Progressivement, le regard du public sur le handicap évolue. En témoignent l’accueil réservé et le soutien véhiculé autour des athlètes paralympiques revenus victorieux des Jeux de Rio, en septembre dernier. Parmi eux, des déficients visuels comme le champion du marathon Amine Chentouf dont le parcours a impressionné la réalisatrice. « Toutefois, si ses prouesses peuvent avoir un impact sur les mentalités, ce ne doit pas être la seule responsabilité d’un athlète. Quelques athlètes paralympiques ont pu obtenir cette échappatoire à la dure réalité, à force de travail, mais ce n’est pas le quotidien de toutes les personnes handicapées. » « Si l’on compare la façon dont les personnes handicapées sont incluses dans la société marocaine et dans les pays européens, la différence est énorme », estime cette dernière. Et de citer les exemples concrets des allocations, de l’accessibilité dans la rue, bus, des équipements des écoles, etc.  « Les personnes handicapées ont une voix en Europe, ce n’est pas le cas au Maroc », juge-t-elle. La puissance des images pour créer une prise de conscience ? Rachida El Garani semble y croire : « Je pense sincèrement en la puissance du cinéma pour rassembler, pour sensibiliser et discuter des tabous. »

Un succès royal ?

Présenté en avant-première en ouverture du Festival international du film documentaire à Agadir (FIDADOC) en mai 2016 et parcourant, depuis, de nombreux autres rassemblements dédiés à l’art du documentaire, Into the Darkness se fait un nom dans le milieu cinématographique. Rachida El Garani également. La réalisatrice veut bénéficier de cette soudaine renommée pour continuer ses combats : celle qui se bat pour les enfants atteints de cécité, souhaite lancer une opération de crowdfunding majeure destinée à aider les enfants comme Marwa et Mohamed, « qui peuvent encore espérer être soignés. » Celle qui habite désormais en Belgique, se dit « profondément attachée au Maroc » et assure s’y rendre chaque année pour visiter sa famille. « Ce pays a tellement de potentiel, mais il doit encore répondre à des défis majeurs : l’éducation, la santé, la lutte contre la corruption… Oui, je suis fière de ce pays, mais je ne suis pas fière de sa politique », nous glisse-t-elle, en guise d’appel.

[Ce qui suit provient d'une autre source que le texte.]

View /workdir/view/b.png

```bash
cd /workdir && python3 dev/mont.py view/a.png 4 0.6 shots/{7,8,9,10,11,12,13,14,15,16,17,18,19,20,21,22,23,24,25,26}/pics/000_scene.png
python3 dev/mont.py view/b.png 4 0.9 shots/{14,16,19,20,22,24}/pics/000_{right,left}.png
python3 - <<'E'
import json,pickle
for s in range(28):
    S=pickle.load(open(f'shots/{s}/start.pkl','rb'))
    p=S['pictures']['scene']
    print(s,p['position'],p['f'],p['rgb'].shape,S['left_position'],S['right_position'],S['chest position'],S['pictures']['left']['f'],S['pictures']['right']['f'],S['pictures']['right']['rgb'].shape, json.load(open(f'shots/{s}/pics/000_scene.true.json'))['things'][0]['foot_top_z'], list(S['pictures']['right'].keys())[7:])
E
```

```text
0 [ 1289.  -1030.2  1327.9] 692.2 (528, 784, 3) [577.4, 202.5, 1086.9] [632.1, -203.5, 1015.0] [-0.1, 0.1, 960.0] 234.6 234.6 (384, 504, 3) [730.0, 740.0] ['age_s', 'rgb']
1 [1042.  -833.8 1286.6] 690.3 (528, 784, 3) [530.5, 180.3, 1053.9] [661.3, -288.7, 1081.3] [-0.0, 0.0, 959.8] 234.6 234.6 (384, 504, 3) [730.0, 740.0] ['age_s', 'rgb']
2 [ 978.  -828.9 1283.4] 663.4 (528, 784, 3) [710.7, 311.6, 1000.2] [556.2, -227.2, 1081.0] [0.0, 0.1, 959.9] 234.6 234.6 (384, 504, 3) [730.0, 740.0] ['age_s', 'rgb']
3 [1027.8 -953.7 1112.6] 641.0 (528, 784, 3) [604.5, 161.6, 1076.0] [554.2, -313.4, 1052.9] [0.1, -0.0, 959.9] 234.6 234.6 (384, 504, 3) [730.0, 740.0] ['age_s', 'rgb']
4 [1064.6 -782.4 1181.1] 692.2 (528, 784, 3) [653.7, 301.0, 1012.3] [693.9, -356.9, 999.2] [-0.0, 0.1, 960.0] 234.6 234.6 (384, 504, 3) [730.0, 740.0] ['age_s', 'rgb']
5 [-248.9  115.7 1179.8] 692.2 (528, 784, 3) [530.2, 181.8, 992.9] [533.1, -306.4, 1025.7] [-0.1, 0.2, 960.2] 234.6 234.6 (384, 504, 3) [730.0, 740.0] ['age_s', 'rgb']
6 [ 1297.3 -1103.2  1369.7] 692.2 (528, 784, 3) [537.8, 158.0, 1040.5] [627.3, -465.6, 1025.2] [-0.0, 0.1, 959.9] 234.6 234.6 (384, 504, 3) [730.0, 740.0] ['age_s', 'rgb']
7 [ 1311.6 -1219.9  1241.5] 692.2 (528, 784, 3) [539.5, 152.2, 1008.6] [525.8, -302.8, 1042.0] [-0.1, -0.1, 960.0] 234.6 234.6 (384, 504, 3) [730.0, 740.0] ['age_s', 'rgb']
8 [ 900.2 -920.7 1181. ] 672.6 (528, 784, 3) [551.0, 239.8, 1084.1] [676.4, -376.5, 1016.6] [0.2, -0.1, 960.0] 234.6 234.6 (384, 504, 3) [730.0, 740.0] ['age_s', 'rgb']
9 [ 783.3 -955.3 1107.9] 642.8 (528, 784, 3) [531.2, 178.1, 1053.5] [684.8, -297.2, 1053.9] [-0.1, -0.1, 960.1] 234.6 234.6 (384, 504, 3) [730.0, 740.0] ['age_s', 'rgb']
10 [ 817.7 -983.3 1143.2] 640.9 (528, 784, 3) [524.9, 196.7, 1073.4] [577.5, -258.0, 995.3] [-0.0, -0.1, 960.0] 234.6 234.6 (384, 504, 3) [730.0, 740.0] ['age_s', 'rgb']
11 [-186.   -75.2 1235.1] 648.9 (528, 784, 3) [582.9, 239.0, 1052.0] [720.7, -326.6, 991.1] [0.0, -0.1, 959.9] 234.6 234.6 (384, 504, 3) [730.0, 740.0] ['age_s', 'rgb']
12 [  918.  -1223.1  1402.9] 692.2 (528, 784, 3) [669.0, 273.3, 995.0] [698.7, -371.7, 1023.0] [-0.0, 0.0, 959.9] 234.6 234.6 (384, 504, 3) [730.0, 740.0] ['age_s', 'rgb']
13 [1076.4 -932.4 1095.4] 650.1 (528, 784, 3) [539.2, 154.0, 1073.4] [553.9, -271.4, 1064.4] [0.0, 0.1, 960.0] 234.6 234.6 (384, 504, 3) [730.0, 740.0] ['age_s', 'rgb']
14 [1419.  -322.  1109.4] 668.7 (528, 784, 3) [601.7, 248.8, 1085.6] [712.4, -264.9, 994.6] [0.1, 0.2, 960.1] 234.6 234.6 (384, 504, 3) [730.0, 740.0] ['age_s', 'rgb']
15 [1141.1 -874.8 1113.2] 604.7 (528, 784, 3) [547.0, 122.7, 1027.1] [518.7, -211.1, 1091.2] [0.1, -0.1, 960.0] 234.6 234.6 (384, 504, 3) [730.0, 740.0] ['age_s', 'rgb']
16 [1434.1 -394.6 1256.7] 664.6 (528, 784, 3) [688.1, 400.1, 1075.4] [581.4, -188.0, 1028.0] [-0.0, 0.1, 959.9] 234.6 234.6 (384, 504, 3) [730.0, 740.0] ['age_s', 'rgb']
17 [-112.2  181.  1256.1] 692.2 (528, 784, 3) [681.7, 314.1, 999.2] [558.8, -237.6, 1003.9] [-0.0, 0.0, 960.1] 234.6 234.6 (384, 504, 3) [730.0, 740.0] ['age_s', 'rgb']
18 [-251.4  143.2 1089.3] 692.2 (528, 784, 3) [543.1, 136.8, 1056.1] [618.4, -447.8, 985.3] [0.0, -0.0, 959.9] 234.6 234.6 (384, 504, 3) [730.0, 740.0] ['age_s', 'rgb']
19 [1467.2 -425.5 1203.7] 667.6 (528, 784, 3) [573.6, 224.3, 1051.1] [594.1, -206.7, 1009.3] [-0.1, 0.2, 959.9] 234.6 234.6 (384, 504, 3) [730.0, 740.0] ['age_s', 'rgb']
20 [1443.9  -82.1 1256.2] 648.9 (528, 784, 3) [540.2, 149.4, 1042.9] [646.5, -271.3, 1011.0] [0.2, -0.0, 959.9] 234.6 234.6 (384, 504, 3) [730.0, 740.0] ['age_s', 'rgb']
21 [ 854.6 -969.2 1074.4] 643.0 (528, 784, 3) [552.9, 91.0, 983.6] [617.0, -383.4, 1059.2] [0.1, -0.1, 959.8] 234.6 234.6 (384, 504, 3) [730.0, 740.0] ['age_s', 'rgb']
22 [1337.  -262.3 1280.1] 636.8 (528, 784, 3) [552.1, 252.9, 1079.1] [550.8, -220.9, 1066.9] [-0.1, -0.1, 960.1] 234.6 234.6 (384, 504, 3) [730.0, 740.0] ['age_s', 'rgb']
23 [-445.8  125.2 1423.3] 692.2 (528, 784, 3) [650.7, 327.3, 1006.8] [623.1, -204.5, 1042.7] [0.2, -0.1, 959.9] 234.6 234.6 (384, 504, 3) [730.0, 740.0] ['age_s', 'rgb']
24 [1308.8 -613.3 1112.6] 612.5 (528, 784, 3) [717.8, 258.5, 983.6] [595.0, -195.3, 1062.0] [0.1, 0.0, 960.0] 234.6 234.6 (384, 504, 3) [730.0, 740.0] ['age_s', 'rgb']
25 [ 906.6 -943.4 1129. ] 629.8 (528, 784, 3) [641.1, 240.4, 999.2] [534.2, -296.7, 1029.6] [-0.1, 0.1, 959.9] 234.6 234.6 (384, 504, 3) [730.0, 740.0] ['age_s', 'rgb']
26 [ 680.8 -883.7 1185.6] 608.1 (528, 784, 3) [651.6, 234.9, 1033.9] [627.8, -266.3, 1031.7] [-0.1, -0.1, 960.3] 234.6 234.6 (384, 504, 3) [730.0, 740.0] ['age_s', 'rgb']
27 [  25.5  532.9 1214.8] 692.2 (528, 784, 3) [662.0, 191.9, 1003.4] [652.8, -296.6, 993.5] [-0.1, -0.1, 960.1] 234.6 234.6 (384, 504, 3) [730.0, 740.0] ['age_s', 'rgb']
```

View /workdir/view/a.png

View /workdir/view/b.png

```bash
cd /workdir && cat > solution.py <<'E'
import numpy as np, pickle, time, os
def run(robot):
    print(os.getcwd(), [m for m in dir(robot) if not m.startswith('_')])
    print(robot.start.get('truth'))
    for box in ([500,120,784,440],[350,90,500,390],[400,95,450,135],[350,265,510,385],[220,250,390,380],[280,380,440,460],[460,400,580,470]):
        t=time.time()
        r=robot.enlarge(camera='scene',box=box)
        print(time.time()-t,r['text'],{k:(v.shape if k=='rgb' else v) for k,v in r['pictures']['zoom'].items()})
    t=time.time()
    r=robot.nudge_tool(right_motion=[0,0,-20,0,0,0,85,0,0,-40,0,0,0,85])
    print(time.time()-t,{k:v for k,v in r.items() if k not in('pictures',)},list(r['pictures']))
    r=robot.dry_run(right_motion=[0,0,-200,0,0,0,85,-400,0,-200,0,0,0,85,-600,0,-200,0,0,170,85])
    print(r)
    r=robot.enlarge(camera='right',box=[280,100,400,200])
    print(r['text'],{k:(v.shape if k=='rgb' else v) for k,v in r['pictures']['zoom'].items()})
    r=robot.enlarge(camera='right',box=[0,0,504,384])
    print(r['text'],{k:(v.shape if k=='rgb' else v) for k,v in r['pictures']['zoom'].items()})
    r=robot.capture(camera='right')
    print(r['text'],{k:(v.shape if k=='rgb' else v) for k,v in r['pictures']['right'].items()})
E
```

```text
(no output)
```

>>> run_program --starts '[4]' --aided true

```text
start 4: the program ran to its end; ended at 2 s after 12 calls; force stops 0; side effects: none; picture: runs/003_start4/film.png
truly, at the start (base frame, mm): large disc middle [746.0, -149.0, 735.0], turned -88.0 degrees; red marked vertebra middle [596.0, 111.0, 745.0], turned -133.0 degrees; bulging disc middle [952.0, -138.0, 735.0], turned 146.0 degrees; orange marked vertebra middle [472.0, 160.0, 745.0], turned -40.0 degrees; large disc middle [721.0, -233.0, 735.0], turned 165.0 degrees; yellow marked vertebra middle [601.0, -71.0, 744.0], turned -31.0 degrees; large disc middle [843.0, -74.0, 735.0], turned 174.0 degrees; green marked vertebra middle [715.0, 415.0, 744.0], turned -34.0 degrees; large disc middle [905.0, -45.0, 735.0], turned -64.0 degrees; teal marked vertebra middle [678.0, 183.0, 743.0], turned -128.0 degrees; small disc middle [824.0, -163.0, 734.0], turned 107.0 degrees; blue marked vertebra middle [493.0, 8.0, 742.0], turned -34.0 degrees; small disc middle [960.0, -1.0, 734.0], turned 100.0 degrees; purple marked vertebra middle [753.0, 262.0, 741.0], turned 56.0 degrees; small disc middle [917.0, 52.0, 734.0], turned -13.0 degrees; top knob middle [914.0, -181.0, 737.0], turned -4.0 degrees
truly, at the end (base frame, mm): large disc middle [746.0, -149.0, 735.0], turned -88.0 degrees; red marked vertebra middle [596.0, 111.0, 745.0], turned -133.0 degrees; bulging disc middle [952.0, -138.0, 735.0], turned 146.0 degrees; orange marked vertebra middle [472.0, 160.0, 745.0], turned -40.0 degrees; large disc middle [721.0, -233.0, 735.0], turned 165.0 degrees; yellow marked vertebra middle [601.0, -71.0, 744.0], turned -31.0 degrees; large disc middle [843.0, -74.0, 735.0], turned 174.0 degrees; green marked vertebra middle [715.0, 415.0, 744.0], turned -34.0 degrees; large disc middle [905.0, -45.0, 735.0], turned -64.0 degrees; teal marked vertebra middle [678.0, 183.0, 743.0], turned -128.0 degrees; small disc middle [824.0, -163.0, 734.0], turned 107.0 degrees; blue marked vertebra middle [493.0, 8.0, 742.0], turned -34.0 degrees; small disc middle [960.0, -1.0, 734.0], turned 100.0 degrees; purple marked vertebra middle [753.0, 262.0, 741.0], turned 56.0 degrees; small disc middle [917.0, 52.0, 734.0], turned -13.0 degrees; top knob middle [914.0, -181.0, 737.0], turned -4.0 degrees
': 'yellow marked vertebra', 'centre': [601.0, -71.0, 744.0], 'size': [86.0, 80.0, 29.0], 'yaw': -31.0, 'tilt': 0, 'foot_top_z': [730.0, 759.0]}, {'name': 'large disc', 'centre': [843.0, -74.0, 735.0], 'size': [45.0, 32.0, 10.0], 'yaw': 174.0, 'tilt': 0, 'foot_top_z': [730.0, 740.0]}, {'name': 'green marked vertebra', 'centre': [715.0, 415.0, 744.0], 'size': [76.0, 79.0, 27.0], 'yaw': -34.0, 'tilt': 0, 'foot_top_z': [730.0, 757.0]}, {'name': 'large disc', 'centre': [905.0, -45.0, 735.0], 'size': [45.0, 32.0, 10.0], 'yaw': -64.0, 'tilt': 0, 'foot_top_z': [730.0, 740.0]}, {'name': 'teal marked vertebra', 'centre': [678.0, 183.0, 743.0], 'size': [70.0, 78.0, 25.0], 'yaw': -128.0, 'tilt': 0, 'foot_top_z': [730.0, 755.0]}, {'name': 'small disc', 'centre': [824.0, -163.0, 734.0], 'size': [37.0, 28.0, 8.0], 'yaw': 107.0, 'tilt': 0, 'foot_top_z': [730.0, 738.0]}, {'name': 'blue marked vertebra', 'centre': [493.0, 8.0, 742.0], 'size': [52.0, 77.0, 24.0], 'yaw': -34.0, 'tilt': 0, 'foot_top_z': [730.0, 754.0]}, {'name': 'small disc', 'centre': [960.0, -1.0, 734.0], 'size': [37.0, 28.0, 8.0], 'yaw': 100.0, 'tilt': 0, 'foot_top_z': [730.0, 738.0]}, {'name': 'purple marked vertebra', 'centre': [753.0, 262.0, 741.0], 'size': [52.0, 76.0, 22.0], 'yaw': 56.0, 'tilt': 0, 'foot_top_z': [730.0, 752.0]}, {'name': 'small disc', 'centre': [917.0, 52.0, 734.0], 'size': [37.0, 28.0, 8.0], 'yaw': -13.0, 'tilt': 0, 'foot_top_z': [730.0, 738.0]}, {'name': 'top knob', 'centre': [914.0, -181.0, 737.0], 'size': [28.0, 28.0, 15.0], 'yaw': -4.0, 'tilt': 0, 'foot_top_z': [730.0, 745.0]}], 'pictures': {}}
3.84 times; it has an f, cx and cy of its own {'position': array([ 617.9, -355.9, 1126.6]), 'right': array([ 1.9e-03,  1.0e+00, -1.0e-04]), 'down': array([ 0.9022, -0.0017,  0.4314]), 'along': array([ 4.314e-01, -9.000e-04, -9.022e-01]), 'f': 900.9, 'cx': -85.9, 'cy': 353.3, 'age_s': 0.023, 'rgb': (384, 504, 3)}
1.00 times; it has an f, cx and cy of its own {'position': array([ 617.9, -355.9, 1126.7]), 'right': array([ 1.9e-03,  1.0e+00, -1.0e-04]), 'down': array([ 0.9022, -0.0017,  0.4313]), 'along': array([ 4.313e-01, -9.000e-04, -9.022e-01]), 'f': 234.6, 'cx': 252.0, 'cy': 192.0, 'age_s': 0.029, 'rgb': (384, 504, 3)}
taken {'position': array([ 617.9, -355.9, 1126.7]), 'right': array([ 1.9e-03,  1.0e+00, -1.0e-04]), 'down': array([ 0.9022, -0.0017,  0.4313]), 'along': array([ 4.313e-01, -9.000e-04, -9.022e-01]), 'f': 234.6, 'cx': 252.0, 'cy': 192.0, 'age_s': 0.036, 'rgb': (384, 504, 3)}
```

Désormais, Rachida El Garani souhaite continuer son action, en abordant d’autres thèmes de société, à travers ses documentaires. Le racisme, le sexe, la liberté d’expression, l’immigration, les réfugiés, l’islamophobie, l’inégalité des jeunes filles et des femmes dans la société d’aujourd’hui, le rôle des médias dans la vie contemporaine, la criminalité urbaine, la pauvreté, et bien d’autres questions de société semblent interpeller la cinéaste. Des grands noms du cinéma, Rachida dit vouloir s’inspirer de Ken Loach, d’Oliver Stone ou même de Michael Moore, réputé mondialement pour ses documentaires politiques. Quant à son ambition imminente, qu’Into the Darkness remonte jusqu’à Mohammed VI : « S’il le voit, je suis sûr qu’il aidera cette famille » conclut-elle, confiante.